How to meet sustainability challenges head on in technology assessment?
Clare Farrukh and Dr Maria Holgado are the co-authors of “Integrating sustainable value thinking into technology forecasting: A configurable toolset for early stage technology assessment”
This recently published paper focuses on how companies can integrate sustainable value thinking into technology development.
Using a configurable toolset for early stage technology assessment, the paper highlights the importance of broadly based forward-looking activities in companies to tackle the significant sustainability challenges of the future.
This practical output summarises over two years of collaborative research undertaken with a number of STIM companies as part of the Cambridge CTM’s STIM program.
Highlights of the paper include:
- Configurable toolset to evaluate technology opportunities for corporate foresight
- Collaborative development of qualitative tools to guide prospective sense-making
- Environmental and social aspects integrated into early stage technology assessment
- Context-driven toolset configuration to match future technology opportunity type
- Inclusion of end-user and wider societal insights into forward-thinking activities
This paper is free to download from the Technological Forecasting and Social Change Journal until 20th August using this Share Link: https://authors.elsevier.com/c/1bKSo98SGmQ3N
We asked Clare more about the background and findings of the research.
Q. What is sustainable value and how it is assessed?
CF. Sustainable value gives longer term business return because it delivers the triple bottom line of economic, environmental and social value, focusing on whole-system sustainability by explicitly considering multi-stakeholder benefits and collaborations.
Current sustainable value assessment methods for technologies are essentially audit methods, for example Life Cycle Analysis (LCA), which can only be used when every detail of an innovation are known.
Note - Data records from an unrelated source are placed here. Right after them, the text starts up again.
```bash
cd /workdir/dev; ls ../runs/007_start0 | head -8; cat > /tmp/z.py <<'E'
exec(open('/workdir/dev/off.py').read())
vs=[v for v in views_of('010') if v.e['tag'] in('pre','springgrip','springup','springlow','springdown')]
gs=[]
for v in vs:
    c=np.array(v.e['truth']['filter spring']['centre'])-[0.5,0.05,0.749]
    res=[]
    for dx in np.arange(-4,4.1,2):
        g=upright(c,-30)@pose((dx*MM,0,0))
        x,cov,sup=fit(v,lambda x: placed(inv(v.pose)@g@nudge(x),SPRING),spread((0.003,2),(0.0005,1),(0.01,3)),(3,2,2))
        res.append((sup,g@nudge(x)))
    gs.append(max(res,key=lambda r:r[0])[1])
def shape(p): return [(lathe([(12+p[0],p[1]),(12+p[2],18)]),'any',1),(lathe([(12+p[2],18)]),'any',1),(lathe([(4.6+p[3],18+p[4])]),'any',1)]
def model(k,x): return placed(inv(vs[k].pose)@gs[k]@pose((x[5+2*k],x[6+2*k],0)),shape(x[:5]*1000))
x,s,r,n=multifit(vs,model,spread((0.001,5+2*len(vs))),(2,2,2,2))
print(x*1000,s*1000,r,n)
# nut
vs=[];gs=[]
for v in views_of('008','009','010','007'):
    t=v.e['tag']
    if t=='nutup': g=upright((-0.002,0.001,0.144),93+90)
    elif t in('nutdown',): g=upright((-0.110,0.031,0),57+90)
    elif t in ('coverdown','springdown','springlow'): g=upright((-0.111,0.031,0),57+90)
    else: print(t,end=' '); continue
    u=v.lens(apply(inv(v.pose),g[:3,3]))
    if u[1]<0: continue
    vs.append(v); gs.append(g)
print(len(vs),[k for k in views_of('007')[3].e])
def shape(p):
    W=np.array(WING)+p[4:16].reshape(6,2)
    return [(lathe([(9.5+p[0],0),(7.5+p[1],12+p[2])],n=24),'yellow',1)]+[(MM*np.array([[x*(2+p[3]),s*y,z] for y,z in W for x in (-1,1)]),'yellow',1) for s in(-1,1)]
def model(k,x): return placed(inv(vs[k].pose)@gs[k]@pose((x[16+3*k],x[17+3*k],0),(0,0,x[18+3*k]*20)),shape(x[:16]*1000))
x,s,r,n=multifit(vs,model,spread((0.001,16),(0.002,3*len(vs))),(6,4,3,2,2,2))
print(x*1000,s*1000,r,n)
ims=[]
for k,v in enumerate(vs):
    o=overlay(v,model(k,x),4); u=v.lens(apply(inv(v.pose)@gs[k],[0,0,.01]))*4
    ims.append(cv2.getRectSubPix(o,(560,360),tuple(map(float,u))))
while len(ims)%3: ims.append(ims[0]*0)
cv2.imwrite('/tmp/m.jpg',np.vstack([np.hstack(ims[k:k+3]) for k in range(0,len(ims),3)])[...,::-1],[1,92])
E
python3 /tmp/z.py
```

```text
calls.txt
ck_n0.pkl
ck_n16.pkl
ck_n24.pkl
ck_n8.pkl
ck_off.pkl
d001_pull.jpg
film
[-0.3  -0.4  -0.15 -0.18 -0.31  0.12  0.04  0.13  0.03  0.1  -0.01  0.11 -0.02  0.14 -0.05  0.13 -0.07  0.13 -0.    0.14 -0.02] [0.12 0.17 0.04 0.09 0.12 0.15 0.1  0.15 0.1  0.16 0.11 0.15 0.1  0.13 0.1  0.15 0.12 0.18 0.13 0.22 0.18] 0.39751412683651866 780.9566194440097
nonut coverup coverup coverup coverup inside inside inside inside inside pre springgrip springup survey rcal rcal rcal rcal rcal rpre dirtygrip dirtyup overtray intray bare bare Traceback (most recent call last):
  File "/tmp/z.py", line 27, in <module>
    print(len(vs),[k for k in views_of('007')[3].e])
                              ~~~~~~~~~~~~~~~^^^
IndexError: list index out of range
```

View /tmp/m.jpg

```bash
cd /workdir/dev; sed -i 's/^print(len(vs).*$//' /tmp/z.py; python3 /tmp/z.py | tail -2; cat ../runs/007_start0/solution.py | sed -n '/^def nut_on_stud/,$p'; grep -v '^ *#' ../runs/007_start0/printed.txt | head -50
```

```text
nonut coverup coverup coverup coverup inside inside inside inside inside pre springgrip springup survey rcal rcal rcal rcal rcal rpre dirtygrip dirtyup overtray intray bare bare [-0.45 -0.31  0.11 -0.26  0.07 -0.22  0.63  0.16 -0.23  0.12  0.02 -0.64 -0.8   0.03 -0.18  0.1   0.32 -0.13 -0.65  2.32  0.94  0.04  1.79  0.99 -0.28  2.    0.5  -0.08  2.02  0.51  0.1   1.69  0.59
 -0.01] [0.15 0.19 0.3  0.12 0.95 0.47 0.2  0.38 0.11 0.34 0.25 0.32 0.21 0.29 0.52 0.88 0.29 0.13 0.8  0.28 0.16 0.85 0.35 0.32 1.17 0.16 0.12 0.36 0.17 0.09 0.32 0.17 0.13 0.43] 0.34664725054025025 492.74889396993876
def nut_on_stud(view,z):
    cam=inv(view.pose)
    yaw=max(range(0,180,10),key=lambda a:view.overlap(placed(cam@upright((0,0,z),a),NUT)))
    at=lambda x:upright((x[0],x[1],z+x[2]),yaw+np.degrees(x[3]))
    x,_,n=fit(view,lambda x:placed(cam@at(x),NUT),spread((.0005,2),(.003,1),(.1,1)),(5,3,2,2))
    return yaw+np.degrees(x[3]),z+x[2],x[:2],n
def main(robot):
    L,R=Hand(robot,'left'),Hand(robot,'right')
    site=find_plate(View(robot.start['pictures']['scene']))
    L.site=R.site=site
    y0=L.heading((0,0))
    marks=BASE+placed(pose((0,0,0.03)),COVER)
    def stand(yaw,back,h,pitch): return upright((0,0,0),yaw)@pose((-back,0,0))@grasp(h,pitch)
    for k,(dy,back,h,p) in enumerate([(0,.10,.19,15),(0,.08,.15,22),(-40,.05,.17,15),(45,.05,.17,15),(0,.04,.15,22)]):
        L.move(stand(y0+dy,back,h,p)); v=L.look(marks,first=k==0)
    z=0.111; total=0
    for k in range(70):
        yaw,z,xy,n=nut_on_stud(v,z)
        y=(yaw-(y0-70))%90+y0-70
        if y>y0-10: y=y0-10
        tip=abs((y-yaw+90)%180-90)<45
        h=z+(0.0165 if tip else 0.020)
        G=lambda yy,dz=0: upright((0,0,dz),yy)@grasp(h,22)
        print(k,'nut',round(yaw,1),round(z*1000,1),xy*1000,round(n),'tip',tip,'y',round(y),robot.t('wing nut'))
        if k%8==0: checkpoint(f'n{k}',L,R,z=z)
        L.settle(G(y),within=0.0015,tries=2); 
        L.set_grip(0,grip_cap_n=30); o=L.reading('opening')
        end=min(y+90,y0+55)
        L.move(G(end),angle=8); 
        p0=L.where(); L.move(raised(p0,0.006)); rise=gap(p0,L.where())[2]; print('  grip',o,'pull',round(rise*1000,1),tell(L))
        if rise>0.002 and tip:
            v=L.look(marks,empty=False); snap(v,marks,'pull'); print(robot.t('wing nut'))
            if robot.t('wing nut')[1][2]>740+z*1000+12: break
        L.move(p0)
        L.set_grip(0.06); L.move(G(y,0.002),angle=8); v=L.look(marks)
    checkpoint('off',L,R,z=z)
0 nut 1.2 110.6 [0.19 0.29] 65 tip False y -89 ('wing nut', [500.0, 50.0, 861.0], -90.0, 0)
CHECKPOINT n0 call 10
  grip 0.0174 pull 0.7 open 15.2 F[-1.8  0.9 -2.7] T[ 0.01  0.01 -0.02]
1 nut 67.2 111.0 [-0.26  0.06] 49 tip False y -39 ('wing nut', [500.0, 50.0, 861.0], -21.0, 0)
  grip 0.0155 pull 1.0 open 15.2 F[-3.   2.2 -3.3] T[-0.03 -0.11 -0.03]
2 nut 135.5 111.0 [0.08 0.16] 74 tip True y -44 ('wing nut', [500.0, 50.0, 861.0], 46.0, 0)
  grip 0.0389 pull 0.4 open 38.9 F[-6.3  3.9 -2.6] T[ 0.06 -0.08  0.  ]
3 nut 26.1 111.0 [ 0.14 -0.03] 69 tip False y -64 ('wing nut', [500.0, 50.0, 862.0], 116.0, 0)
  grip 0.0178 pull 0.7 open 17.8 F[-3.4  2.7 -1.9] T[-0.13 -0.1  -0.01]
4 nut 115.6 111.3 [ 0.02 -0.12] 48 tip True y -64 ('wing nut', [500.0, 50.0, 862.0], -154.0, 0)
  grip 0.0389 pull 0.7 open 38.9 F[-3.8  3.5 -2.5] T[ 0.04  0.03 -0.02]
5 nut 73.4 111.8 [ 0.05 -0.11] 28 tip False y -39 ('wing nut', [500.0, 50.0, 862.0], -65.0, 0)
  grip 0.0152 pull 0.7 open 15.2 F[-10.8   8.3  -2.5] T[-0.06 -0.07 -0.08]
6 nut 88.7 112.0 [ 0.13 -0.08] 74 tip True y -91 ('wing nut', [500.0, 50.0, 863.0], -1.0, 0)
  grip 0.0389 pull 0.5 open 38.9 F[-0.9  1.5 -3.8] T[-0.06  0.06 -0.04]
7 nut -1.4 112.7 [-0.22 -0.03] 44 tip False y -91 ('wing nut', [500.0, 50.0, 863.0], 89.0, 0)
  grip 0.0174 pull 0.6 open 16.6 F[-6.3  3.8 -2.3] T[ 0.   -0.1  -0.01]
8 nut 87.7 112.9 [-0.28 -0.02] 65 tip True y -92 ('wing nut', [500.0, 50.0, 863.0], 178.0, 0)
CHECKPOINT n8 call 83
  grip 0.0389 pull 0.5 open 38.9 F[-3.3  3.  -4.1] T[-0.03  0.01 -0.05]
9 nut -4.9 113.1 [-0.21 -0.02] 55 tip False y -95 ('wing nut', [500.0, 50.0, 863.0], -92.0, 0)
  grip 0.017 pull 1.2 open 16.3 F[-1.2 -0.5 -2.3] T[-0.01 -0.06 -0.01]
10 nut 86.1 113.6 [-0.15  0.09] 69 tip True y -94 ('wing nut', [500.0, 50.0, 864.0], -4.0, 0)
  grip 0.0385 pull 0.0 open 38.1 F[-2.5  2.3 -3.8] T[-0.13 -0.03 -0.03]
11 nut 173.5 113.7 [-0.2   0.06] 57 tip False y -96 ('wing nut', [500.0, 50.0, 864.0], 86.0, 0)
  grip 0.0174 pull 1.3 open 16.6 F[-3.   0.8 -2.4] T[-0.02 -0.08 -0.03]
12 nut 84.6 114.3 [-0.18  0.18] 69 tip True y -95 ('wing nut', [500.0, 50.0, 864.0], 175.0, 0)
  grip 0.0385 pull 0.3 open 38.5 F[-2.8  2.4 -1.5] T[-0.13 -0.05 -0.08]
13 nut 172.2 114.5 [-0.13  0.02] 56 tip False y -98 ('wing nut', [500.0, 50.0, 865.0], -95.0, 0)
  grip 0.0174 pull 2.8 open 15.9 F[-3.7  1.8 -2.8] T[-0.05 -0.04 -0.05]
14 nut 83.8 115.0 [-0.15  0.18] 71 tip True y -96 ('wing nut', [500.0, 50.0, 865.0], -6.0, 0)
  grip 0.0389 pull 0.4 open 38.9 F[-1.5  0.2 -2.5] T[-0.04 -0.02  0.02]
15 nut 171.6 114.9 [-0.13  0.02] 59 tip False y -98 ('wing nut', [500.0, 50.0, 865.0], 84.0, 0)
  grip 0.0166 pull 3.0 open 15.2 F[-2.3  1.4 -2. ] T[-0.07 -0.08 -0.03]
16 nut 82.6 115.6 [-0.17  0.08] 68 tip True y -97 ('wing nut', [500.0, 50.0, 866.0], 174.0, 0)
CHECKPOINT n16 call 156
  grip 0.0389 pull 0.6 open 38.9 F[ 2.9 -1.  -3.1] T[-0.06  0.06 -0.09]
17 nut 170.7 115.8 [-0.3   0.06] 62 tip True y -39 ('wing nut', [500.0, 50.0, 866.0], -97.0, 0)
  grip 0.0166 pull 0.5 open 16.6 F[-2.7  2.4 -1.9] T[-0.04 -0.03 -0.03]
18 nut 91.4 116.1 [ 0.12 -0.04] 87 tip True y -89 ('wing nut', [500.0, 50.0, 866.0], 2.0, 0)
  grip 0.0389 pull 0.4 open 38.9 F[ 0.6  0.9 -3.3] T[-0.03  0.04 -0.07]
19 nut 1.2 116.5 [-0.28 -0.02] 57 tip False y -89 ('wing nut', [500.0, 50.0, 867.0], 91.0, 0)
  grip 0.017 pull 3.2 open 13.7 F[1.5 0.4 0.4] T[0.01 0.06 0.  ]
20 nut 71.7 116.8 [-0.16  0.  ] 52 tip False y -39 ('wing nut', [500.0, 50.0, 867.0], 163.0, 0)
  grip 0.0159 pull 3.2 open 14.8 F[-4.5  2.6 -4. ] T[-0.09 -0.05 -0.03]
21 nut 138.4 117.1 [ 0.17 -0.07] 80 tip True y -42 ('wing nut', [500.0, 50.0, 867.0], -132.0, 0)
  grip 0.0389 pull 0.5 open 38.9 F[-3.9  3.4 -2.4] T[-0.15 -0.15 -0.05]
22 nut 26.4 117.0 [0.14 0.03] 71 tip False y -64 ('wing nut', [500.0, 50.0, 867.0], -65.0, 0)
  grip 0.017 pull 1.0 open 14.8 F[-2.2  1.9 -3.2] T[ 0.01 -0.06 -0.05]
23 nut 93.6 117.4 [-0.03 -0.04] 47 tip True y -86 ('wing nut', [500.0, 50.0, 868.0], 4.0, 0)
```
This paper presents a forward-looking approach to be used at an early stage of the idea/design to question and improve technological developments in order to create both firm-level and system-level sustainability.
Q. What the toolset is and how it can be used in an organisation?
CF. The toolset is based on four templates applied in a configurable process depending on the specific application. The templates are used and combined in different ways to explore either a generic technology opportunity or particular applications of the technology. The toolset can be used in a workshop setting by a group of commercial and technical staff.
Results indicate that the toolset has successfully probed technological, environmental and social capabilities of a new technology development.
Q. Are you able to briefly explain what each of these mapping tools can tell you and at what point you recommend they are used?
CF. We propose a configurable workshop format, drawing upon four mapping tools:
- 1. Benefits Mapping (used as technology or market driven)
- 2. Industry Structure Analysis
- 3. Cambridge Value Mapping
- 4. Performance Dimensions Comparison.
The suggested tool usage for different technology assessment stages are shown below.
- Generic technology prospect – templates (1), (2), (4)
- Particular technology application/s – templates (1), (3) for each application, (4)
- Technology-enhanced product or service – template (3)
Also there are four templates:
- 1. The Benefits Mapping template helps to translate the technology’s features into benefits that meet customer or user’s current or potential needs. Alternatively, it can be used to flesh out a commercial opportunity and the resultant technological challenge.
- 2. The Industry Structure Analysis template is used for exploring new markets which are unfamiliar to the organisation but have the potential to be well served by a new technology prospect.
- 3. The Cambridge Value Mapping template is used to analyse routes to enhance sustainable value creation for a wider range of stakeholders.
- 4. The Performance Dimensions template is used to focus action plans and captures key performance requirements necessary for the adoption of any technology by a particular application and market sector.
Q. Can you give some examples of the information gained by the companies that made them review their technology development?
CF. Selecting and implementing appropriate approaches and quantifying their value contribution is difficult. Using this proposed toolset helped companies to take decisions and subsequent actions on the development path for new technologies under consideration, and secure organisational back-up for either advancing the project or taking a different direction for further development.
For example:
The process prompted one company to identify extra solutions to a performance problem in an existing product, leading to design workshops to develop the most promising solution. Another workshop identified several plausible new applications of an emergent technology that are now focusing the direction of ongoing company research.
A. In the conclusions you mention that the toolkit made R&D professionals think differently – can you give an example of that?
CF. The toolset aims to support decision-making by assessing potential value in relation to technology benefits, market insights and sustainability thinking, giving depth and breadth, and building on the strengths of the powerful individual tools that have been proven in past applications.
The integration of sustainable thinking in this process occurs by making the understanding of multiple forms of value for several distinct stakeholders the core of the process and the key driver for development of action plans for the technology under consideration.
This is a tangible example of prospective sensemaking – making sense of current information to shape future options – by providing visual and textual documents that help the collective definition of new courses of action.
For example:
The toolset helped the technologists in one company realise that their intended technology application as a replacement manufacturing process was unlikely at present taking into account the stakeholder perspectives. However two new potentially high value opportunities using the technology were identified: upgrading the input to a specific process operation in the current process and improving a service for customers in a specific setting.